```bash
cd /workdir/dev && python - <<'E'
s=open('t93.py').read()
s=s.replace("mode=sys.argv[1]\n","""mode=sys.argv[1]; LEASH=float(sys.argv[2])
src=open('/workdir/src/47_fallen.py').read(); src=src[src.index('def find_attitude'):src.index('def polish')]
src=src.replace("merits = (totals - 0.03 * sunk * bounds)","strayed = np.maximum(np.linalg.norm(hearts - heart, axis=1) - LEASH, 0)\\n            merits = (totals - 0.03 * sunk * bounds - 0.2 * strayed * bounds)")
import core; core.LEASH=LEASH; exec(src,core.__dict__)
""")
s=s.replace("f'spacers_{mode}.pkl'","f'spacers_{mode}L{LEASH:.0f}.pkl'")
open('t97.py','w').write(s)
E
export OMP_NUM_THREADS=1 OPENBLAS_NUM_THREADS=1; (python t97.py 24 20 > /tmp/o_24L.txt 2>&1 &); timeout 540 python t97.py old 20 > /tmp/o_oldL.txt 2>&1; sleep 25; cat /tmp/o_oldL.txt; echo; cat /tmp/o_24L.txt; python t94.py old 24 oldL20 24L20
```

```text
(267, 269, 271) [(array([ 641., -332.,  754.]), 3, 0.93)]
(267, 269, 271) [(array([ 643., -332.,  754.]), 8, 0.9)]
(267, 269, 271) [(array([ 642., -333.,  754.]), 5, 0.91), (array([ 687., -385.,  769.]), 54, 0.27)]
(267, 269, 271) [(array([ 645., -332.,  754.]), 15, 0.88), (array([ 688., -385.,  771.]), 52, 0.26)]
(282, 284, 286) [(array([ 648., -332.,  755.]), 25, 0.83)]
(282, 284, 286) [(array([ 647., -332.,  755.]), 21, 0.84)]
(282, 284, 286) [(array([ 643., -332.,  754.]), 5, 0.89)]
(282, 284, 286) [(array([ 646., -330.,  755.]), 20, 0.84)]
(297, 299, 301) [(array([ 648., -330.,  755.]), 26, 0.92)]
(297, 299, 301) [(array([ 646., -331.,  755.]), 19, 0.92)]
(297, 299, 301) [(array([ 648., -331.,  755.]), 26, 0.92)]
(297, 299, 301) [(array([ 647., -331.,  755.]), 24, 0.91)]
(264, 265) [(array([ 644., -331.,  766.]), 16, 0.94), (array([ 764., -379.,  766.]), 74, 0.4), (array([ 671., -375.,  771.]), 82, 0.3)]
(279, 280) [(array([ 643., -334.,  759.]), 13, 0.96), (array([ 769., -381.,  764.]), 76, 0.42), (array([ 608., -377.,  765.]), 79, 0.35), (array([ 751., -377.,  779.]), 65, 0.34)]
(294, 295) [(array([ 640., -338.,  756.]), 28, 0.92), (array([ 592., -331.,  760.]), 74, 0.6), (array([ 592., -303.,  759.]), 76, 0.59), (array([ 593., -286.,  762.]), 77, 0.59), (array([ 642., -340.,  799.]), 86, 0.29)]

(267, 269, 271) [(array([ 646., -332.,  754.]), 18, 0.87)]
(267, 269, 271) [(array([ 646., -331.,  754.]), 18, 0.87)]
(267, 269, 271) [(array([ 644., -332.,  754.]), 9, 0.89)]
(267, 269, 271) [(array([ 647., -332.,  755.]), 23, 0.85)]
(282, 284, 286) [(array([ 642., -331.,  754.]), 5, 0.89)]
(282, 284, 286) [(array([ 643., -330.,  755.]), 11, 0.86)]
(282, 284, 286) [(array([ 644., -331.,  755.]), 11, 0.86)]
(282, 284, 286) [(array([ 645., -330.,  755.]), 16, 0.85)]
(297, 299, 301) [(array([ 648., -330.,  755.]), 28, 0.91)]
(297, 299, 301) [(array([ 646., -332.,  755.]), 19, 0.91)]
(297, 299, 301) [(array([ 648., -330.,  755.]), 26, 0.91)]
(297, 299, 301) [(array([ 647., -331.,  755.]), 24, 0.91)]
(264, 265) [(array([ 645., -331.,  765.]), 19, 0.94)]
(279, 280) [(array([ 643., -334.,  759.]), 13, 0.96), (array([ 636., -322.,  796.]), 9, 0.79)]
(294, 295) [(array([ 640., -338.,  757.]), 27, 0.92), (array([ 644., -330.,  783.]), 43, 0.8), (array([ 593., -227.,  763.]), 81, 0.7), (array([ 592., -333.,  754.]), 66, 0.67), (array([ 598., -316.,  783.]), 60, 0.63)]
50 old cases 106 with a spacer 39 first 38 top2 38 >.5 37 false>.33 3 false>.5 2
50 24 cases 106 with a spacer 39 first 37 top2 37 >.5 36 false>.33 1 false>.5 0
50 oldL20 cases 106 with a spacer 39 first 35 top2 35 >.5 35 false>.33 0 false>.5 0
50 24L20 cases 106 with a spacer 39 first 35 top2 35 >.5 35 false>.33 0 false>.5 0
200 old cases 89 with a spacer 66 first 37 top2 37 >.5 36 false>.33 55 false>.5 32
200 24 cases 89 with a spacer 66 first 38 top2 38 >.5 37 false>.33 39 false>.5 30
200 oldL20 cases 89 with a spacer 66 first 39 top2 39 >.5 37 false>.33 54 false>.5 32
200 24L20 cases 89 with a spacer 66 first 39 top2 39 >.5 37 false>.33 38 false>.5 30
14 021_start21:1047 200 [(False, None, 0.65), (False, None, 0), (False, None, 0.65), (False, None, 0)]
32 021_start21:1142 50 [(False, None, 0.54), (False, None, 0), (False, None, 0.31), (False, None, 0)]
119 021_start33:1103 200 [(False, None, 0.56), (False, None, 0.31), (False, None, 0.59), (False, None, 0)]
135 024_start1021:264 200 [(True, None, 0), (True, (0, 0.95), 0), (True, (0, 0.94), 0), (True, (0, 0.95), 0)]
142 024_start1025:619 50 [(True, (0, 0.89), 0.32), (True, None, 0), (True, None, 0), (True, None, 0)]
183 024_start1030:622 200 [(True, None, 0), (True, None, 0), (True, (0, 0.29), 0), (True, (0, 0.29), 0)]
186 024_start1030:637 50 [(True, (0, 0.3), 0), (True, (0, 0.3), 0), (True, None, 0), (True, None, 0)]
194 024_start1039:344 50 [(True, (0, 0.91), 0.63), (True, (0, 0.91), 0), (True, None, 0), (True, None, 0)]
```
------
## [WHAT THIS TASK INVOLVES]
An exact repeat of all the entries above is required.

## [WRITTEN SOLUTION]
```bash
cd /workdir/dev && python - <<'E'
s=open('t93.py').read()
s=s.replace("mode=sys.argv[1]\n","""mode=sys.argv[1]; LEASH=float(sys.argv[2])
src=open('/workdir/src/47_fallen.py').read(); src=src[src.index('def find_attitude'):src.index('def polish')]
src=src.replace("merits = (totals - 0.03 * sunk * bounds)","strayed = np.maximum(np.linalg.norm(hearts - heart, axis=1) - LEASH, 0)\\n            merits = (totals - 0.03 * sunk * bounds - 0.2 * strayed * bounds)")
import core; core.LEASH=LEASH; exec(src,core.__dict__)
""")
s=s.replace("f'spacers_{mode}.pkl'","f'spacers_{mode}L{LEASH:.0f}.pkl'")
open('t97.py','w').write(s)
E
export OMP_NUM_THREADS=1 OPENBLAS_NUM_THREADS=1; (python t97.py 24 20 > /tmp/o_24L.txt 2>&1 &); timeout 540 python t97.py old 20 > /tmp/o_oldL.txt 2>&1; sleep 25; cat /tmp/o_oldL.txt; echo; cat /tmp/o_24L.txt; python t94.py old 24 oldL20 24L20
```

```text
(267, 269, 271) [(array([ 641., -332.,  754.]), 3, 0.93)]
(267, 269, 271) [(array([ 643., -332.,  754.]), 8, 0.9)]
(267, 269, 271) [(array([ 642., -333.,  754.]), 5, 0.91), (array([ 687., -385.,  769.]), 54, 0.27)]
(267, 269, 271) [(array([ 645., -332.,  754.]), 15, 0.88), (array([ 688., -385.,  771.]), 52, 0.26)]
(282, 284, 286) [(array([ 648., -332.,  755.]), 25, 0.83)]
(282, 284, 286) [(array([ 647., -332.,  755.]), 21, 0.84)]
(282, 284, 286) [(array([ 643., -332.,  754.]), 5, 0.89)]
(282, 284, 286) [(array([ 646., -330.,  755.]), 20, 0.84)]
(297, 299, 301) [(array([ 648., -330.,  755.]), 26, 0.92)]
(297, 299, 301) [(array([ 646., -331.,  755.]), 19, 0.92)]
(297, 299, 301) [(array([ 648., -331.,  755.]), 26, 0.92)]
(297, 299, 301) [(array([ 647., -331.,  755.]), 24, 0.91)]
(264, 265) [(array([ 644., -331.,  766.]), 16, 0.94), (array([ 764., -379.,  766.]), 74, 0.4), (array([ 671., -375.,  771.]), 82, 0.3)]
(279, 280) [(array([ 643., -334.,  759.]), 13, 0.96), (array([ 769., -381.,  764.]), 76, 0.42), (array([ 608., -377.,  765.]), 79, 0.35), (array([ 751., -377.,  779.]), 65, 0.34)]
(294, 295) [(array([ 640., -338.,  756.]), 28, 0.92), (array([ 592., -331.,  760.]), 74, 0.6), (array([ 592., -303.,  759.]), 76, 0.59), (array([ 593., -286.,  762.]), 77, 0.59), (array([ 642., -340.,  799.]), 86, 0.29)]

(267, 269, 271) [(array([ 646., -332.,  754.]), 18, 0.87)]
(267, 269, 271) [(array([ 646., -331.,  754.]), 18, 0.87)]
(267, 269, 271) [(array([ 644., -332.,  754.]), 9, 0.89)]
(267, 269, 271) [(array([ 647., -332.,  755.]), 23, 0.85)]
(282, 284, 286) [(array([ 642., -331.,  754.]), 5, 0.89)]
(282, 284, 286) [(array([ 643., -330.,  755.]), 11, 0.86)]
(282, 284, 286) [(array([ 644., -331.,  755.]), 11, 0.86)]
(282, 284, 286) [(array([ 645., -330.,  755.]), 16, 0.85)]
(297, 299, 301) [(array([ 648., -330.,  755.]), 28, 0.91)]
(297, 299, 301) [(array([ 646., -332.,  755.]), 19, 0.91)]
(297, 299, 301) [(array([ 648., -330.,  755.]), 26, 0.91)]
(297, 299, 301) [(array([ 647., -331.,  755.]), 24, 0.91)]
(264, 265) [(array([ 645., -331.,  765.]), 19, 0.94)]
(279, 280) [(array([ 643., -334.,  759.]), 13, 0.96), (array([ 636., -322.,  796.]), 9, 0.79)]
(294, 295) [(array([ 640., -338.,  757.]), 27, 0.92), (array([ 644., -330.,  783.]), 43, 0.8), (array([ 593., -227.,  763.]), 81, 0.7), (array([ 592., -333.,  754.]), 66, 0.67), (array([ 598., -316.,  783.]), 60, 0.63)]
50 old cases 106 with a spacer 39 first 38 top2 38 >.5 37 false>.33 3 false>.5 2
50 24 cases 106 with a spacer 39 first 37 top2 37 >.5 36 false>.33 1 false>.5 0
50 oldL20 cases 106 with a spacer 39 first 35 top2 35 >.5 35 false>.33 0 false>.5 0
50 24L20 cases 106 with a spacer 39 first 35 top2 35 >.5 35 false>.33 0 false>.5 0
200 old cases 89 with a spacer 66 first 37 top2 37 >.5 36 false>.33 55 false>.5 32
200 24 cases 89 with a spacer 66 first 38 top2 38 >.5 37 false>.33 39 false>.5 30
200 oldL20 cases 89 with a spacer 66 first 39 top2 39 >.5 37 false>.33 54 false>.5 32
200 24L20 cases 89 with a spacer 66 first 39 top2 39 >.5 37 false>.33 38 false>.5 30
14 021_start21:1047 200 [(False, None, 0.65), (False, None, 0), (False, None, 0.65), (False, None, 0)]
32 021_start21:1142 50 [(False, None, 0.54), (False, None, 0), (False, None, 0.31), (False, None, 0)]
119 021_start33:1103 200 [(False, None, 0.56), (False, None, 0.31), (False, None, 0.59), (False, None, 0)]
135 024_start1021:264 200 [(True, None, 0), (True, (0, 0.95), 0), (True, (0, 0.94), 0), (True, (0, 0.95), 0)]
142 024_start1025:619 50 [(True, (0, 0.89), 0.32), (True, None, 0), (True, None, 0), (True, None, 0)]
183 024_start1030:622 200 [(True, None, 0), (True, None, 0), (True, (0, 0.29), 0), (True, (0, 0.29), 0)]
186 024_start1030:637 50 [(True, (0, 0.3), 0), (True, (0, 0.3), 0), (True, None, 0), (True, None, 0)]
194 024_start1039:344 50 [(True, (0, 0.91), 0.63), (True, (0, 0.91), 0), (True, None, 0), (True, None, 0)]
```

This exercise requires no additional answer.